Detained Due To Lack Of Immigration Status
- Personal Immigration
Issues Client Faced
- Foreign national setting up a business in the UK
- Entrepreneur Visa
- Definition of human rights
Mr M is a Bangladeshi national who arrived in the UK on 6 February 2010 in order to study in this country. During the course of his studies he decided to submit his own application for an Entrepreneur Visa as he wanted to start his own business in the UK. Unfortunately, this application was refused and his appeal dismissed.
Mr M submitted a further application for a student visa that was also refused and Mr M was informed that the Home Office considered that he had used deception when siting his TOEIC test. Many of our clients faced this allegation and our Firm is involved in litigation in connection with his matter.
Mr M was detained due to his lack of immigration status and he was very frustrated as he had invested a large amount of money in studying in this country and he was now facing removal plus being detained in an Immigration Removal Centre.

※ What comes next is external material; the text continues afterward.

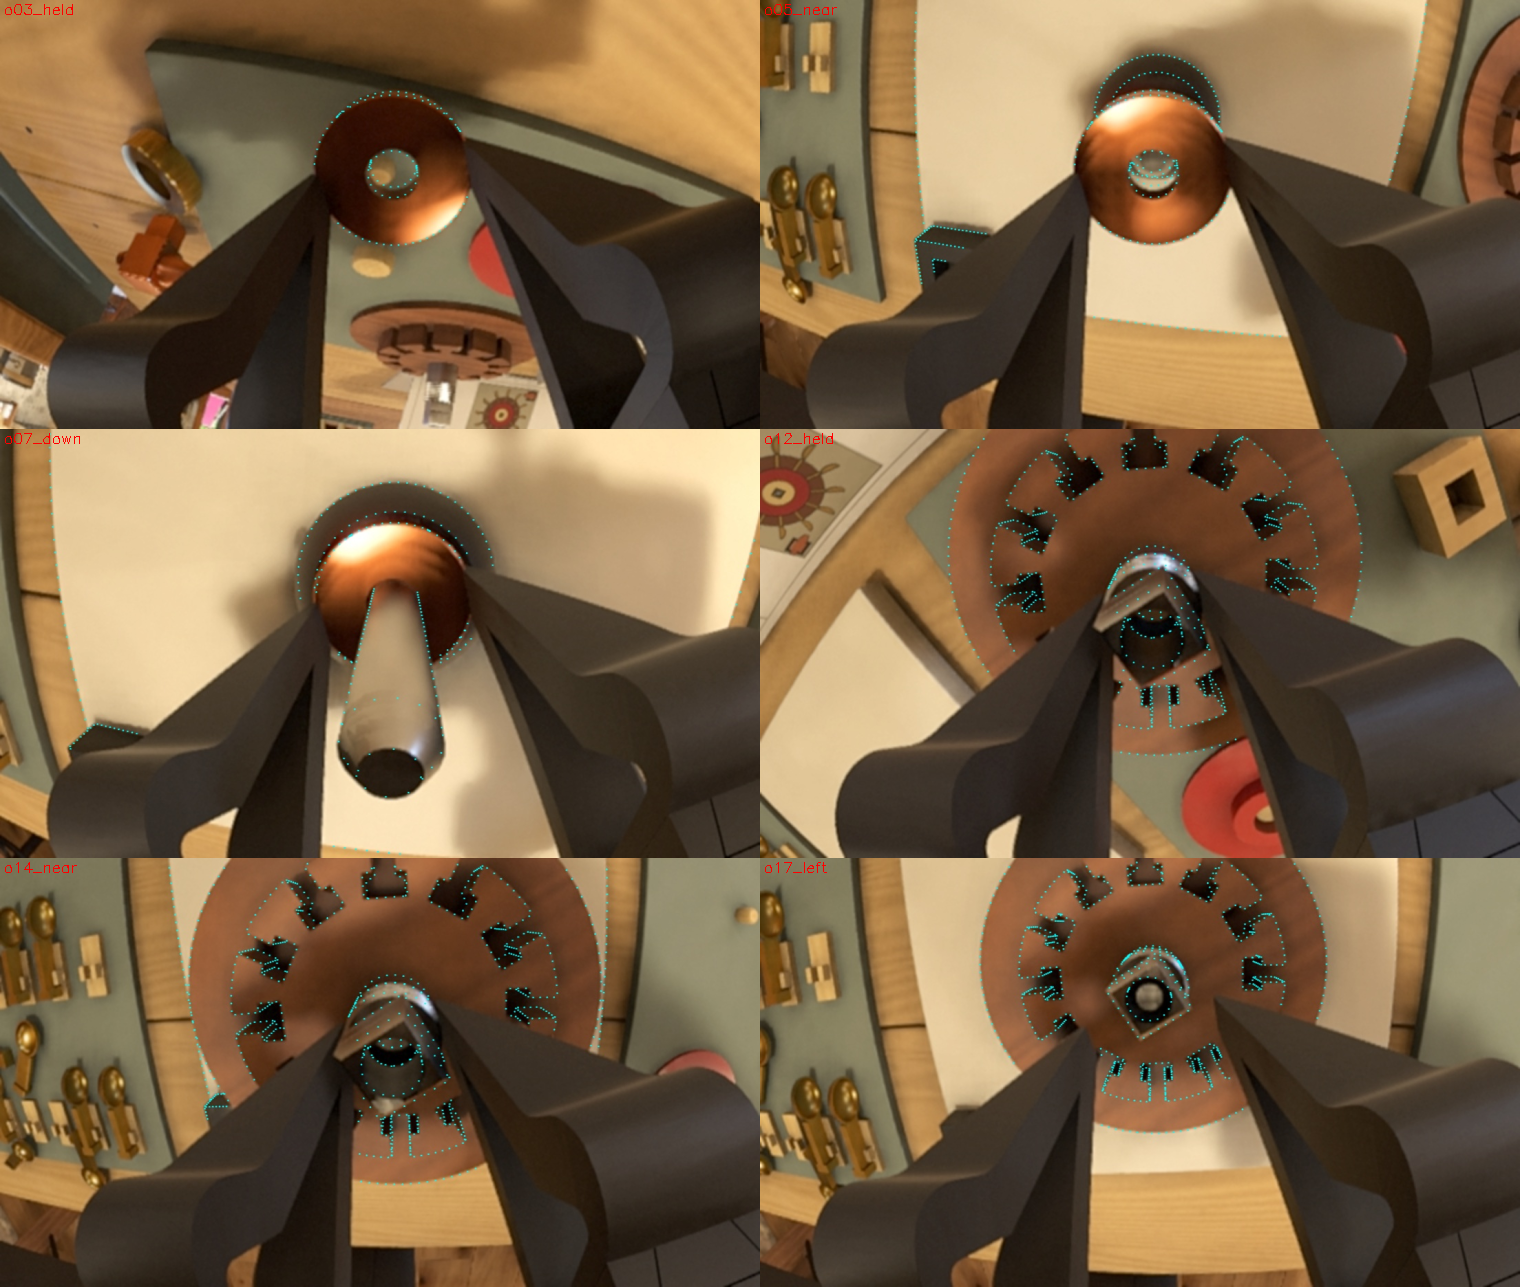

Mr M explained to the Home Office while in detention that he was also in fear of returning to his country for a reason under the Refugee Convention. The Home Office refused to consider his asylum claim without giving him the right to appeal. Furthermore, Removal Directions were set for his removal to Bangladesh.
Mr M instructed us to represent him and an appeal was lodged to the First-tier Tribunal under the current Immigration (IA) Act 2014. This Act introduced dramatic changes in the appeal system, many of which are the subject of litigation. One of the issues under challenge is the definition of human rights claim [see R (on the application of Waqar) v SSHD (statutory appeals/paragraph 3536) IJR UKUT 00169 (IAC)].
Since Mr M had previously argued human rights in his applications, the Home Office treated his asylum claim as further representations. The Home Office concluded that his representations did not create a realistic prospect of success and for this reason, his case was refused without a right of appeal.
However, we disagreed with this position as the IA 2014 states that a decision to refuse a human rights claim attracts an in-country right of appeal. On that basis, Mr M’s appeal was lodged and we successfully obtained a preliminary decision from the Immigration Judge confirming our approach to the IA and listing Mr M’s appeal for a hearing.
The immediate consequence of this was that Mr M’s Removal Directions were cancelled and he was released from detention.
Immigration and Asylum law is a constant changing field where knowledge of the law is as important as years of experience. Mr M’s case is not an isolated case where an educated person tries his best to comply with the Immigration Rules/Acts and fails due to lack of clarity of the same.
We were very pleased to be able to obtain a good result for Mr M and we are looking forward to continued successes.